Молчание. Слышен скрип ручки по бумаге. Судя по скрипичным линиям, массажист У. вовсе не пишет, а выводит какой-то заковыристый рисунок. Он мучительно пытается вспомнить — слова вроде знакомые, может, он пропустил это занятие на курсах?
— Так вы знаете, что такое люмбаго?
"Сволочь, сука старая!" — слышит массажист Х. мысли массажиста У.
— Мне ли не знать, что такое люм-ба-го, — наконец говорит массажист У. — Проходите, раздевайтесь до пояса, садитесь.
— Сверху или снизу?
— Ну, сверху, сверху…
Массажист Х. кусает подушку.
— А зачем сверху, у меня же ишиас…
— В любом случае, начнем с шейно-воротниковой… — массажист У. все еще лихорадочно ищет в памяти, к какой зоне данного тела приписаны названные слова.
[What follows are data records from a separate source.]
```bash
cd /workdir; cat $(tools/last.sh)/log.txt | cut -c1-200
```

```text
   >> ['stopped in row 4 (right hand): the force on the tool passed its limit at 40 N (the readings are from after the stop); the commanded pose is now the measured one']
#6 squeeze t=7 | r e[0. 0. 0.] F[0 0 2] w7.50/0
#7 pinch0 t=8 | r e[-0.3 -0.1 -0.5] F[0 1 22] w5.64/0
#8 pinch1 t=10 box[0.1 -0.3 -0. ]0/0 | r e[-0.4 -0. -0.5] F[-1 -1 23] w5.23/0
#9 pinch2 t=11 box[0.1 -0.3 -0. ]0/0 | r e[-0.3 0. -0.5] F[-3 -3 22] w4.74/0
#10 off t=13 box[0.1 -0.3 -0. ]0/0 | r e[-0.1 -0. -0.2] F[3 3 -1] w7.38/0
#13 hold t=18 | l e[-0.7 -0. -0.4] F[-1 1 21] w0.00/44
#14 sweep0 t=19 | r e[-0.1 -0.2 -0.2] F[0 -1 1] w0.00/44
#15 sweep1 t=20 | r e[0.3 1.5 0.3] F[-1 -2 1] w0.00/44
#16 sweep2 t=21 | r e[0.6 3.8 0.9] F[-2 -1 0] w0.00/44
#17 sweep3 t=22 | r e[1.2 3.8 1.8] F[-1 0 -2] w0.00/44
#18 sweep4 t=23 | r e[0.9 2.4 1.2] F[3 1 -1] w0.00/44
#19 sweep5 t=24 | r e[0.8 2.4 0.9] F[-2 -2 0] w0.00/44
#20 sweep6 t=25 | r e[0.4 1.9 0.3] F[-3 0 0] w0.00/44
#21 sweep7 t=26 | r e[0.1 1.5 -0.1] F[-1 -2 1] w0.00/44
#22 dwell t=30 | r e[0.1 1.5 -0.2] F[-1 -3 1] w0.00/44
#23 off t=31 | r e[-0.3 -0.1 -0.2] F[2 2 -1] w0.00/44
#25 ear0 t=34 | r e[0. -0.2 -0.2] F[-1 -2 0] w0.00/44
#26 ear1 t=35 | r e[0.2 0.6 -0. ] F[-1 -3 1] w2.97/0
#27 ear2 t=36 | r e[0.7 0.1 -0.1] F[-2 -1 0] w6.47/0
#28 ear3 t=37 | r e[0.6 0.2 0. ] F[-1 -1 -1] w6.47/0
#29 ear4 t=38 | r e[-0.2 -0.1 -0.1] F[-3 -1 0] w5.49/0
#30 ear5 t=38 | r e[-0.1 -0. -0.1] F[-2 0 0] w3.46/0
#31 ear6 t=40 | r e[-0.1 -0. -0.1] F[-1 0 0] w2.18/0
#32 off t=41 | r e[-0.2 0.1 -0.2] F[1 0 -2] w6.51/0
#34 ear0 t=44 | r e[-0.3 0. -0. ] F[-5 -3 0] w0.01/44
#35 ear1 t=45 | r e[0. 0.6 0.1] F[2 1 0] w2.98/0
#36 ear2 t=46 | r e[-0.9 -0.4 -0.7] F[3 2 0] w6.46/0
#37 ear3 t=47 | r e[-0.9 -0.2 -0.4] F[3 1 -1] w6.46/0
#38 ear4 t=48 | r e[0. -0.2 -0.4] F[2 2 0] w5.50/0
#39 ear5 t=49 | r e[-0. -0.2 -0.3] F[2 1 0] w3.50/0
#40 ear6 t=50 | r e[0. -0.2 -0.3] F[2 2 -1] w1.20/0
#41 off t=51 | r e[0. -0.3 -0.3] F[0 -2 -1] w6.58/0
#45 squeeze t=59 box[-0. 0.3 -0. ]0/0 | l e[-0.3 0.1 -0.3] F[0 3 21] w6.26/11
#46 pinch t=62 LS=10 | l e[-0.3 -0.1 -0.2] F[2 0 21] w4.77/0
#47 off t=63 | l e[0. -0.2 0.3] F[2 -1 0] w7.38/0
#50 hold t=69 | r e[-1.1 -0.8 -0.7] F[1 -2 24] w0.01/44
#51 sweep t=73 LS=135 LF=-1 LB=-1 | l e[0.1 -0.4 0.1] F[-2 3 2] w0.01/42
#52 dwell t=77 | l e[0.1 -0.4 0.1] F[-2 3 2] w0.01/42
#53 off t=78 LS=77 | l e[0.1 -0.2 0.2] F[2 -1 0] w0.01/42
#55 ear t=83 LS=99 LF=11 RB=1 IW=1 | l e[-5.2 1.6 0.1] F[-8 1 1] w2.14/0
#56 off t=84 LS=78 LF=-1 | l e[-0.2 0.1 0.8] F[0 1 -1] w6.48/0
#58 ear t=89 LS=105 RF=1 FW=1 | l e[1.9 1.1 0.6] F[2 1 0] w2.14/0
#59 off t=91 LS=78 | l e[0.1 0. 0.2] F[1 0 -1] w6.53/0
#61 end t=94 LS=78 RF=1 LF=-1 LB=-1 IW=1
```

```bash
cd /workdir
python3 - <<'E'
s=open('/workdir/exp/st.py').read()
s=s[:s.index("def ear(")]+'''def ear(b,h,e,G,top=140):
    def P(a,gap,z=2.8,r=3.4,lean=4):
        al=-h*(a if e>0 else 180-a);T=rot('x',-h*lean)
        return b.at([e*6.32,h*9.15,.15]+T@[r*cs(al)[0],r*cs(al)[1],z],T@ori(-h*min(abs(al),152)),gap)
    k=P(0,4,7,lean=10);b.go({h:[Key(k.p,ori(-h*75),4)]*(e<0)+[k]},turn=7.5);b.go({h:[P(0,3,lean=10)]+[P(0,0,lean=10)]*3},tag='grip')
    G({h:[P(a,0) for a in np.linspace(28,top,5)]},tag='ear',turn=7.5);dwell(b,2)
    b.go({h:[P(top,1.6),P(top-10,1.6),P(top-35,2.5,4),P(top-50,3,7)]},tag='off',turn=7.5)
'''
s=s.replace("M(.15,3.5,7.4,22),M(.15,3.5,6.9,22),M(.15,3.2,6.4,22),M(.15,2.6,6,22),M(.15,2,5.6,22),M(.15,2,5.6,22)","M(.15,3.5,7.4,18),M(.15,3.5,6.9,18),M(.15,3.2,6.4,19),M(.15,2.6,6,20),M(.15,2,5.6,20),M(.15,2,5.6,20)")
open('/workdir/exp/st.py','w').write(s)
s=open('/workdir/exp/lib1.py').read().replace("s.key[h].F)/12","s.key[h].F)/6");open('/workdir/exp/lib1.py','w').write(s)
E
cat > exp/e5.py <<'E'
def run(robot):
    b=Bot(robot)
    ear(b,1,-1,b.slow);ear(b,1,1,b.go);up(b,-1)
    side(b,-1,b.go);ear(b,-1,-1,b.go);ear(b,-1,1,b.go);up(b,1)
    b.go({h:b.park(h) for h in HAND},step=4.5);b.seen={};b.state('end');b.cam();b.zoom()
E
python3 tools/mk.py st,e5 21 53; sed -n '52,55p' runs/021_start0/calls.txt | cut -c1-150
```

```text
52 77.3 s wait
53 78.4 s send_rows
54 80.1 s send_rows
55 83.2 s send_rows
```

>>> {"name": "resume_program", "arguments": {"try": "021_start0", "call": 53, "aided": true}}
Ему нужно время.
Массажист Х., представив седалищный нерв, тянущийся от головы, или поясницу под затылком, корчится на кушетке в судорогах. Собрав все спокойствие в голос, говорит:
— Шамиль, ты разве не читал новых инструкций минздрава?
— Нет, а что там? — радостно откликается массажист У., понимая, что помощь пришла.
— Сейчас при ущемлении седалищного нерва уже не требуется предварять "воротником". Сразу делай пояснично-крестцовый и ногу. Какую ногу тянет, гражданка?
— Левую, — смирным голосом говорит пациентка, почувствовав привычный хозяйский тон.
— Смотри-ка ты, — после паузы говорит массажист У. — А я не читал нового положения. Ну, слава богу, хоть это отменили — меньше работы. Ложитесь, приспускайте юбку, будем ваши люмбаго с ишиасом лечить.
— Теперь, — говорит массажист Х., снова заваливаясь на кушетку, — "воротник" остается в силе, только если ноги у пациентки от ушей растут. Я отсюда не различаю, Шамиль, — у тебя тот случай?